By some means or other the thing he had so greatly desired came to pass—he was left a few yards behind with Susan. She neither avoided nor sought for this contingency. She walked by his side, humming slightly to herself, entirely at her ease.
“Lady Susan,” he began, with less than his usual confidence, “may I remind you of our parting at Monte Carlo, of something I said to you?”
She looked at him with slightly uplifted eyebrows.
“I should consider your doing so in atrociously bad taste,” she replied.
He winced a little. Perhaps she saw that he was genuinely suffering. Perhaps that love of fair play, which was so strong in her, rebelled against the idea of any possible misunderstanding.
She slackened her pace. She made sure that they were well out of hearing of the other two.
“I detest hearsay evidence,” she said. “I shall ask you a question. A terrible thing to do, I suppose, but I shall ask it all the same. Did the Princess von Diss accompany you on your yacht from Monte Carlo to America?”
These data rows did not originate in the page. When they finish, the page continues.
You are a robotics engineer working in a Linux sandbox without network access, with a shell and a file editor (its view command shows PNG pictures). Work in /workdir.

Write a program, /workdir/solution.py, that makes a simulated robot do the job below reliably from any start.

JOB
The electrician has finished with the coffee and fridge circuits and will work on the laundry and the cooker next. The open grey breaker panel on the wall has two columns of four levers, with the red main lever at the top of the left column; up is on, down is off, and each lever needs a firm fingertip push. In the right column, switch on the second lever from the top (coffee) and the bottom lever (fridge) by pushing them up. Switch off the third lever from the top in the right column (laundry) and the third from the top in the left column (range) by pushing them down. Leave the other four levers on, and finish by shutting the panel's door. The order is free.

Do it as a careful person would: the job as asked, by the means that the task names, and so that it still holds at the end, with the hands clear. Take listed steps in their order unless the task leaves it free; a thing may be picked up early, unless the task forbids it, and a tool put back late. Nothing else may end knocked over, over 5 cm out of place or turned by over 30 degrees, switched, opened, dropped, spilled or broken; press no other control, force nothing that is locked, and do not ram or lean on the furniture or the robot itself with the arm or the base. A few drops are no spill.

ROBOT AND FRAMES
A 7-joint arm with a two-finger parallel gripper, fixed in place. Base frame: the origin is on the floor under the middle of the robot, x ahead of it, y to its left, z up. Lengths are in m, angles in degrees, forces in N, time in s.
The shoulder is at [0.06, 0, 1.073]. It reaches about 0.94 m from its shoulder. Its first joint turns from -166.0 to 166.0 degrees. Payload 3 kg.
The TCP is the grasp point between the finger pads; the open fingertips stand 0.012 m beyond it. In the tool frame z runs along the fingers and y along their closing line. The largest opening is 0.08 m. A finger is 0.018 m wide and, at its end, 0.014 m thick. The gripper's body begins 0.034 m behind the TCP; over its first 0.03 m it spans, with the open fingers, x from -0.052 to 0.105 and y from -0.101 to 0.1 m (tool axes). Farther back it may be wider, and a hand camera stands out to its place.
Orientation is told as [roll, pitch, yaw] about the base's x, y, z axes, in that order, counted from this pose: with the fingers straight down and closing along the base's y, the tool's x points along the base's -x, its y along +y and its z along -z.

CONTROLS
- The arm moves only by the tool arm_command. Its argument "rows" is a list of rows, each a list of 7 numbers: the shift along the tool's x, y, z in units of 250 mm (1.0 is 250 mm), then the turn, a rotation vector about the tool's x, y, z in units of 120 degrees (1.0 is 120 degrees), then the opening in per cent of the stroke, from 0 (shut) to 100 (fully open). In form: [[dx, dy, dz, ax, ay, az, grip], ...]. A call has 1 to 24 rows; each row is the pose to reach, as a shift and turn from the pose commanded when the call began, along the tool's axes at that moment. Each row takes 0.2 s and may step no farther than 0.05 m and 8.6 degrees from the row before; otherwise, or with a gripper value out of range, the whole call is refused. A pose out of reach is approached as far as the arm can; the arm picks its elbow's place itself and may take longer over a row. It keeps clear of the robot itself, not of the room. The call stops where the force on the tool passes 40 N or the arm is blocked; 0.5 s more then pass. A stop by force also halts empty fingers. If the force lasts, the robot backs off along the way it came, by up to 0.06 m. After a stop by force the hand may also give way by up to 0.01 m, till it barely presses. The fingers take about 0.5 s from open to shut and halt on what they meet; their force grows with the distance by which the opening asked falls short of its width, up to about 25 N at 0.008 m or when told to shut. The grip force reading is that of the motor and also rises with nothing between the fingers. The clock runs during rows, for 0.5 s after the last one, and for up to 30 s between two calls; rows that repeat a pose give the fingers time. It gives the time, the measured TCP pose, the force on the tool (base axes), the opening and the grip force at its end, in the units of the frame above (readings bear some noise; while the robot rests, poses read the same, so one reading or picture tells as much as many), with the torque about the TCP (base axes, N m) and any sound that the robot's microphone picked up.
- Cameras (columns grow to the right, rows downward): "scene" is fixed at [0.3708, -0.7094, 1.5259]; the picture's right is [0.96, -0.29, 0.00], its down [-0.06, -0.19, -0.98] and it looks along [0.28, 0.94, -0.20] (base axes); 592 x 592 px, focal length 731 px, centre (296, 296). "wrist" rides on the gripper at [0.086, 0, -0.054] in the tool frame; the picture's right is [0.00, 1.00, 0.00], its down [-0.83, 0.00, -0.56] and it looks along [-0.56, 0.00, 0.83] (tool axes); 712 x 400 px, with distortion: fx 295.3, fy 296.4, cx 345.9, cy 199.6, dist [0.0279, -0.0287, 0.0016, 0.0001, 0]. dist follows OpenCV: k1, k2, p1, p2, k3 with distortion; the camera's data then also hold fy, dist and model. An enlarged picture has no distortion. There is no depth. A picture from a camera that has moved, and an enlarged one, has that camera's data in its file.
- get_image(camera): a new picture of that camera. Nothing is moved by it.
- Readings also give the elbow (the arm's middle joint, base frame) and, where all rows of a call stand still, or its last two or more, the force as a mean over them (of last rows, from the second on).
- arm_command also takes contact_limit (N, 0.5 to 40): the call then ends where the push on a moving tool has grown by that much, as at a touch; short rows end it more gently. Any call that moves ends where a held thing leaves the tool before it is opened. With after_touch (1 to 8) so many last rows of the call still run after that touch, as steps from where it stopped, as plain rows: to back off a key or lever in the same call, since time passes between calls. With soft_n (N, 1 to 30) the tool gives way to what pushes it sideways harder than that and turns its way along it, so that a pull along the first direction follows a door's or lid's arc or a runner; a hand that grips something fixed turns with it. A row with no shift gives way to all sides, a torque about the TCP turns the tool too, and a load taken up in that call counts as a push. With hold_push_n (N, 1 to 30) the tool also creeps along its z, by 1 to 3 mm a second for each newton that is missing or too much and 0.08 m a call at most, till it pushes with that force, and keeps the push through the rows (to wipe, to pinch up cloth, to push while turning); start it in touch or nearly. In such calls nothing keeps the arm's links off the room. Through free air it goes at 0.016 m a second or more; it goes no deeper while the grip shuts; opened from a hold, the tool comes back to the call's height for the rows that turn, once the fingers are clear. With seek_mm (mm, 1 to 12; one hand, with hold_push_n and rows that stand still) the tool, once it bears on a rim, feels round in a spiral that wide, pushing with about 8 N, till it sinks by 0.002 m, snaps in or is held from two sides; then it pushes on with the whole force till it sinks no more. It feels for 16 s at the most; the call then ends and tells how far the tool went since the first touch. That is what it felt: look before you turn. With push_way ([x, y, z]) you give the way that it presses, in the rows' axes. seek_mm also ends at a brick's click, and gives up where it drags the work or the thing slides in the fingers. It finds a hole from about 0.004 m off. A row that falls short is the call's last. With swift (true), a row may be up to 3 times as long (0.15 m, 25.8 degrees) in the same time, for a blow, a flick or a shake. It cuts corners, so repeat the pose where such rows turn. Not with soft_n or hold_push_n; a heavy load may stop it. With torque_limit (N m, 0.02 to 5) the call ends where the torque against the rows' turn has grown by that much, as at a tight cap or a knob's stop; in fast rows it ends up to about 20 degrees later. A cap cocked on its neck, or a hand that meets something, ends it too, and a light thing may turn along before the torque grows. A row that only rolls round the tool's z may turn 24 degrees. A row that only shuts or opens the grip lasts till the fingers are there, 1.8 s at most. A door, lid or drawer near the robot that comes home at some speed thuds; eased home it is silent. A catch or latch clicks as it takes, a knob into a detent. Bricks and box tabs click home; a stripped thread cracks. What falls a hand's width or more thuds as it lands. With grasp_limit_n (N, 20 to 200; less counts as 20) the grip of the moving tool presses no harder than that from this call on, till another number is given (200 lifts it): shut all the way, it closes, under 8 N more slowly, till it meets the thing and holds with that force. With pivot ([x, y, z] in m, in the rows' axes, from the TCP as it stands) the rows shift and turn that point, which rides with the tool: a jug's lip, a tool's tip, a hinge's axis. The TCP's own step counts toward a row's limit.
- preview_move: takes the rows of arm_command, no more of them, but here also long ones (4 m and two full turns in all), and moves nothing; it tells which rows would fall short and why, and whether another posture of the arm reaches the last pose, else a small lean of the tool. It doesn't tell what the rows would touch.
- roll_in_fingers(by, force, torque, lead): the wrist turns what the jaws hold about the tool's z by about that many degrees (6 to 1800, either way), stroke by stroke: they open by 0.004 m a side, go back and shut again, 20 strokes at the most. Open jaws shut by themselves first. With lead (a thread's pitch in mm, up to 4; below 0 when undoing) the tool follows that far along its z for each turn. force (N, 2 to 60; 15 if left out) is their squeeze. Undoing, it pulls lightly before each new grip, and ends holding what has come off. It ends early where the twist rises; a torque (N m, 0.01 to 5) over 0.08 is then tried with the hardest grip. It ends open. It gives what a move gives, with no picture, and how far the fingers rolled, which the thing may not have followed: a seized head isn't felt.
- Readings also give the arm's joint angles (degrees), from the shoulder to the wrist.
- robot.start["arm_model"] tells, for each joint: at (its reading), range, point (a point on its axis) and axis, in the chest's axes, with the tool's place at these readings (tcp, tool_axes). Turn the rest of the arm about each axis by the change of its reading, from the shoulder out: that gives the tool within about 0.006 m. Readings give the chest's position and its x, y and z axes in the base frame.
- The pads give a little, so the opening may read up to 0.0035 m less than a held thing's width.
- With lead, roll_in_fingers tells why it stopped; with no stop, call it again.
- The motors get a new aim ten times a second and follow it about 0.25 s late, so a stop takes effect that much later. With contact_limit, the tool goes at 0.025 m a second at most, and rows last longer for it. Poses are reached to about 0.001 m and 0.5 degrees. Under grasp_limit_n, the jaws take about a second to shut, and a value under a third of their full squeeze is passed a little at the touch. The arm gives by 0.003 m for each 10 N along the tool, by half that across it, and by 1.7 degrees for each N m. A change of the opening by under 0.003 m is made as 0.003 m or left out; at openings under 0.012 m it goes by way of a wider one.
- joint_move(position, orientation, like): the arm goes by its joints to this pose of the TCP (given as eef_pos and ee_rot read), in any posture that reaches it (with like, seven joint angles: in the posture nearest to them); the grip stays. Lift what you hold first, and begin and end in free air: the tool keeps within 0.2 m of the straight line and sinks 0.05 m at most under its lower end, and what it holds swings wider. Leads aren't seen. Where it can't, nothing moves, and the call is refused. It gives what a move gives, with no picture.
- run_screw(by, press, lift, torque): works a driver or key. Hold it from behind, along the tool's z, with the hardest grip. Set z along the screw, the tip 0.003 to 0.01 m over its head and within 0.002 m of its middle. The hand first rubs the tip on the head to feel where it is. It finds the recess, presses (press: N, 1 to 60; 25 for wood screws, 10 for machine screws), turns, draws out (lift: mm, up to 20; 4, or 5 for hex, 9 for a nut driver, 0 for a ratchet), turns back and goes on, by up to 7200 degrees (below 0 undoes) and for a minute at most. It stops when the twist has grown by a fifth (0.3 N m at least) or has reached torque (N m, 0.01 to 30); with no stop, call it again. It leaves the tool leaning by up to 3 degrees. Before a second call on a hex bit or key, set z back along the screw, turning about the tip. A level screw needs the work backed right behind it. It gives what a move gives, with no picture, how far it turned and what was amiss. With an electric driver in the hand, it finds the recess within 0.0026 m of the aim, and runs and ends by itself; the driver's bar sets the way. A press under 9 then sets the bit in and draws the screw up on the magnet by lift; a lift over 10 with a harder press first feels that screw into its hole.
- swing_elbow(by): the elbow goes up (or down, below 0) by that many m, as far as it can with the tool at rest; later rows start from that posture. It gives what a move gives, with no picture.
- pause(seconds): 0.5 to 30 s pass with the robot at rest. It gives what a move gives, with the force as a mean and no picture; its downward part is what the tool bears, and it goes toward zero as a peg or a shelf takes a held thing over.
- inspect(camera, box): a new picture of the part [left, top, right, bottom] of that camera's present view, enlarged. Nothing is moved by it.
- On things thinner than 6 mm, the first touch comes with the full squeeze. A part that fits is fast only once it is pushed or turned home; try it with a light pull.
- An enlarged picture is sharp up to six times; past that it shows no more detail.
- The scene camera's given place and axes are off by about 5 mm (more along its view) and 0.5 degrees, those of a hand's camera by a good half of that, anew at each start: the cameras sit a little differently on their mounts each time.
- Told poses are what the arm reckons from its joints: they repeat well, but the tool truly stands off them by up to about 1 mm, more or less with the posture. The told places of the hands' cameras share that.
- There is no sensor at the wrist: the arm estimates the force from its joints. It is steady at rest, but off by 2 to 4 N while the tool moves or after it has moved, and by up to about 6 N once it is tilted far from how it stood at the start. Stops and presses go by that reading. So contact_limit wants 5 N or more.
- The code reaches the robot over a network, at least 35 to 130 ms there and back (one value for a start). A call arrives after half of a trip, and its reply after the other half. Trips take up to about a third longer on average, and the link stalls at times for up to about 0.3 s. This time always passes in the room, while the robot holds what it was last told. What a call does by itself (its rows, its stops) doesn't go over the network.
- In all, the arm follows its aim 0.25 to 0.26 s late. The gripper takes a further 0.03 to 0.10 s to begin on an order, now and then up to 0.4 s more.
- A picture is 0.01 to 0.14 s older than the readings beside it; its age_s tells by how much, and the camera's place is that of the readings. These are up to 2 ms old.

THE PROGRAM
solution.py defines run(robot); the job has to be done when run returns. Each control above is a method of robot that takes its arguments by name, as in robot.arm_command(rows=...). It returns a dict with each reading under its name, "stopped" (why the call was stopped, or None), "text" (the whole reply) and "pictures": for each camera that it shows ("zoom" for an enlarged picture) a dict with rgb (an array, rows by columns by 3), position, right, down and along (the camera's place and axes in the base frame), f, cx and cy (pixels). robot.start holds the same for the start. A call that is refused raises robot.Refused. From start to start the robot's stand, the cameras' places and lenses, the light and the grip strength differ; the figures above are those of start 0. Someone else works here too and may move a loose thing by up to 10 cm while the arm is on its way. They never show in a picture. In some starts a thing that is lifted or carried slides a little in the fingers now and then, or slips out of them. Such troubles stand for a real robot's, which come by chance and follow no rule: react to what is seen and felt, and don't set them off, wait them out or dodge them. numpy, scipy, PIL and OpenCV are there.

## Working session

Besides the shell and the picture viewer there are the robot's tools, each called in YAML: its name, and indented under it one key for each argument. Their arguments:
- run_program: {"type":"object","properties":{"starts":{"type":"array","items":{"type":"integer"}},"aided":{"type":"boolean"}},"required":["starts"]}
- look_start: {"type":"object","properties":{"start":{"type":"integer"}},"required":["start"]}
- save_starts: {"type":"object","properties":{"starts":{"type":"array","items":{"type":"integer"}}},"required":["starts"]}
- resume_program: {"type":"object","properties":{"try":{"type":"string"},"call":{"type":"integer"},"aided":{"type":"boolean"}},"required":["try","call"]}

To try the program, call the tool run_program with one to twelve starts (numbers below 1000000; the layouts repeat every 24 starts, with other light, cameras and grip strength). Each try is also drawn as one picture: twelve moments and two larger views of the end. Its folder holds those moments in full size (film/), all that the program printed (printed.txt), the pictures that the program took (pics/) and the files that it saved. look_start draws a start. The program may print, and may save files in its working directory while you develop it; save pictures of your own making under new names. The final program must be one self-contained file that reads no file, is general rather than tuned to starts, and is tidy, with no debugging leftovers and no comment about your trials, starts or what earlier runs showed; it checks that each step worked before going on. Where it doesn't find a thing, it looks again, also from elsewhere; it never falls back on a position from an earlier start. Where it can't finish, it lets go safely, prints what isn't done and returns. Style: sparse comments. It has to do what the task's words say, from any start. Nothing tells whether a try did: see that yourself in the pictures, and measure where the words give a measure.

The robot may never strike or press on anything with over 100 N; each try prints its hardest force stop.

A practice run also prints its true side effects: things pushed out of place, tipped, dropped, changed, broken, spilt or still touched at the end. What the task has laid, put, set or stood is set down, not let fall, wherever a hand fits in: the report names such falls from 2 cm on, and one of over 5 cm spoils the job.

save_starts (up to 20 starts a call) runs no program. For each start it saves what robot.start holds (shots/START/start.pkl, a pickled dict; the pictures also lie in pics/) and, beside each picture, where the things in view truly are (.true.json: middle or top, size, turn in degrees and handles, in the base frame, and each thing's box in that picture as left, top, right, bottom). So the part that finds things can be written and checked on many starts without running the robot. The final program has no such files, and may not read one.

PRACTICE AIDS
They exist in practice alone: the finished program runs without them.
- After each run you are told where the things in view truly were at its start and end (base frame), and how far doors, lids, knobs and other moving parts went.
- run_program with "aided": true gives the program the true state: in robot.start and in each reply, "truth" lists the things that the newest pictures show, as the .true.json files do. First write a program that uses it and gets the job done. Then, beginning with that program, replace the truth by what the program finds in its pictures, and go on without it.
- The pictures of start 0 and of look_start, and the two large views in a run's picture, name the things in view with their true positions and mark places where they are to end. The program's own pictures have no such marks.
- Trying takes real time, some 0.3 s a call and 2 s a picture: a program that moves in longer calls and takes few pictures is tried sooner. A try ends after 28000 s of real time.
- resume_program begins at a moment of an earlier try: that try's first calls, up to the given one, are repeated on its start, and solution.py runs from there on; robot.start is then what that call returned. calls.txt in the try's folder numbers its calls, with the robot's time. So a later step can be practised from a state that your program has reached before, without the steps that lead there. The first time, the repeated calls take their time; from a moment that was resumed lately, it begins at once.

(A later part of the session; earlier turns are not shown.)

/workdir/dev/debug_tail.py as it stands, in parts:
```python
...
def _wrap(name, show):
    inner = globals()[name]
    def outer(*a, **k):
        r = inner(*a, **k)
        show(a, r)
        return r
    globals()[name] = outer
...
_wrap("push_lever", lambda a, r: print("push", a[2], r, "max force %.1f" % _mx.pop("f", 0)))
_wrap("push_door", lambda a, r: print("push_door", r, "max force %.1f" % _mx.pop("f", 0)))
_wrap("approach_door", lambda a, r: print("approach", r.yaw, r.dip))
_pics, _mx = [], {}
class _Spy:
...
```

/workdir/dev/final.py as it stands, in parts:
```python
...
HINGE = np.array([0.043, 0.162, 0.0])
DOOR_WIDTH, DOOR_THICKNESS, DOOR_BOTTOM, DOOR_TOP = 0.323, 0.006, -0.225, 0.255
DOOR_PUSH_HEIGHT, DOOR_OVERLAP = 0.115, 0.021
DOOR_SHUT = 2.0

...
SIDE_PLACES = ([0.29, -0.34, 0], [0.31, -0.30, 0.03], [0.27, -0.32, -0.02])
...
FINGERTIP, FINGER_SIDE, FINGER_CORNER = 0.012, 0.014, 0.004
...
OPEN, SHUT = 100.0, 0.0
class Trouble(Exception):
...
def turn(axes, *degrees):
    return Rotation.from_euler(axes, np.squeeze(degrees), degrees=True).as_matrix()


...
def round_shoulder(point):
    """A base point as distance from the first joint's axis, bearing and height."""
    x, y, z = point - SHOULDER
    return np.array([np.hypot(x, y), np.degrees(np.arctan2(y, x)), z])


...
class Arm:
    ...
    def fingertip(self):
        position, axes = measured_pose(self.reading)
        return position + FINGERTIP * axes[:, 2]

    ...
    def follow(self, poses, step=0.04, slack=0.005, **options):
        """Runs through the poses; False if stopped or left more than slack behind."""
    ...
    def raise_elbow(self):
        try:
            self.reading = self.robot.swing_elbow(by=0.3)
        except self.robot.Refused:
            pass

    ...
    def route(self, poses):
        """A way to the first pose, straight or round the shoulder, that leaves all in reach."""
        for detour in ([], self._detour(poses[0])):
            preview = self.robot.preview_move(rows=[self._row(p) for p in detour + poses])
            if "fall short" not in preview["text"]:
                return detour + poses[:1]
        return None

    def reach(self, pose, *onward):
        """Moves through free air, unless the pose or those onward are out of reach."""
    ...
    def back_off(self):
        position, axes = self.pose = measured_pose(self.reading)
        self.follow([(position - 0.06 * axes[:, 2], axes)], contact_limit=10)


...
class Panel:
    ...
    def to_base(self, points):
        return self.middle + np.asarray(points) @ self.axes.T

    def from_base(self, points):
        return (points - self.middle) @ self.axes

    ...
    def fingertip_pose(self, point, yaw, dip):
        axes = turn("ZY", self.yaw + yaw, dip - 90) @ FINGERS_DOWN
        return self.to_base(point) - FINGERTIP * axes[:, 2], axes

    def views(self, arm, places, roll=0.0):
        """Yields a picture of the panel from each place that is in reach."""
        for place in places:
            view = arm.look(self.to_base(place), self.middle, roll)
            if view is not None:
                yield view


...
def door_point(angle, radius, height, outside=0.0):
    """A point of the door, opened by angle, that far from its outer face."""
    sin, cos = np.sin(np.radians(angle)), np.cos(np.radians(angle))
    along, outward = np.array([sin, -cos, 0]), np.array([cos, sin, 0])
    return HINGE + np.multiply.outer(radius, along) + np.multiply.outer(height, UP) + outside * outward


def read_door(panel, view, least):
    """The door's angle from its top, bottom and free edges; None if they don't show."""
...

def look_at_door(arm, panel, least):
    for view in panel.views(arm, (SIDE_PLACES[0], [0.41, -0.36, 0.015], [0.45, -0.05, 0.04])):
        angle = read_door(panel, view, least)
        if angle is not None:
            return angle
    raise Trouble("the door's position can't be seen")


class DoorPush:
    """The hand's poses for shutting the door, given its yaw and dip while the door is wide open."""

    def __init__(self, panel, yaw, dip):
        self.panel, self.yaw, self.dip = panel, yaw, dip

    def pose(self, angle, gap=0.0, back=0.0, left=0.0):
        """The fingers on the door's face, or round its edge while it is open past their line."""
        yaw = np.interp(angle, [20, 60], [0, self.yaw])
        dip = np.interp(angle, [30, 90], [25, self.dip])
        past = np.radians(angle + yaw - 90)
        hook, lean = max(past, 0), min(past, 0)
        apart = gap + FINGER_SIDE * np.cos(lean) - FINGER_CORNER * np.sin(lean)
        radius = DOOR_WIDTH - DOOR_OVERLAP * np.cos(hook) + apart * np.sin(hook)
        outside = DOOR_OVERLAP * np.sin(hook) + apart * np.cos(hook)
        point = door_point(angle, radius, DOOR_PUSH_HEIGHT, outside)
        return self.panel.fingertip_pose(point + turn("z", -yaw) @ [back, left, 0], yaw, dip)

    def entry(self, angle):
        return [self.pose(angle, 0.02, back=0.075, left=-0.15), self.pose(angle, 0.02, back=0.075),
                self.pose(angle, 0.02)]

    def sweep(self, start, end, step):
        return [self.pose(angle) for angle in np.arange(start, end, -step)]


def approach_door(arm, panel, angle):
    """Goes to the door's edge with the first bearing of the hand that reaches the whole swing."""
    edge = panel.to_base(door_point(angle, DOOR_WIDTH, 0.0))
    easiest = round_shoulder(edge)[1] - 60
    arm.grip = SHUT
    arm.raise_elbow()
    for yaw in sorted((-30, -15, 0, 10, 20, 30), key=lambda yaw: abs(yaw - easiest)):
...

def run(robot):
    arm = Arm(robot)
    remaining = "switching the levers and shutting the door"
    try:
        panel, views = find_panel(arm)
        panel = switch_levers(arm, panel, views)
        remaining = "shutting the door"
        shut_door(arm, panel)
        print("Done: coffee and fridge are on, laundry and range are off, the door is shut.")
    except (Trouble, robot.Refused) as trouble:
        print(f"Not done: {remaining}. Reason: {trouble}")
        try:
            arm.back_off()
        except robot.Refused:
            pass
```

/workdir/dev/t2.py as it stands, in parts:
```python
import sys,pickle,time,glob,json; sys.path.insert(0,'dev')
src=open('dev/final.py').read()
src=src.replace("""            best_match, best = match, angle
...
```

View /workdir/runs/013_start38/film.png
“She did,” Grant admitted.
“And was she not also a passenger on the steamer from which you landed yesterday?”
“She was, but—”
“Please do not continue, Mr. Slattery,” she begged. “I hated asking you these questions, but I was determined that there should be no risk of any misunderstanding. I do not wish to quarrel with you. I found you a very pleasant companion at Monte Carlo. I hope that we shall continue friends. We can only do so if you will remember that, although I do not think that I am a prude, I should consider any reference to our last conversation at Monte Carlo as an insult. Angela dear, what luck to meet you here! I want to present Mr. Grant Slattery, who is dying to dance,—Lady Angela Brookes. Mr. Slattery is an American, Angela, and I will vouch for his dancing. He used to try and teach me complications, but I am not nimble enough. And, Angie, I don’t think you’d better lose your heart to Mr. Slattery. He makes love to single ladies most fluently, but he runs away with the married ones. And I never thanked you for your roses, Mr. Slattery. Goodnight, all of you. I must go back to my post of duty.”
Grant offered his arm to the very pretty girl to whom he had been introduced.
“I suppose we must obey orders,” she said.
“Part of them,” he answered, a little desperately. “Part of them I hope you will forget.”
She laughed up at him. He had seemed very grave, but perhaps after all he was going to be amusing.
“I’ll see how well you dance,” she promised.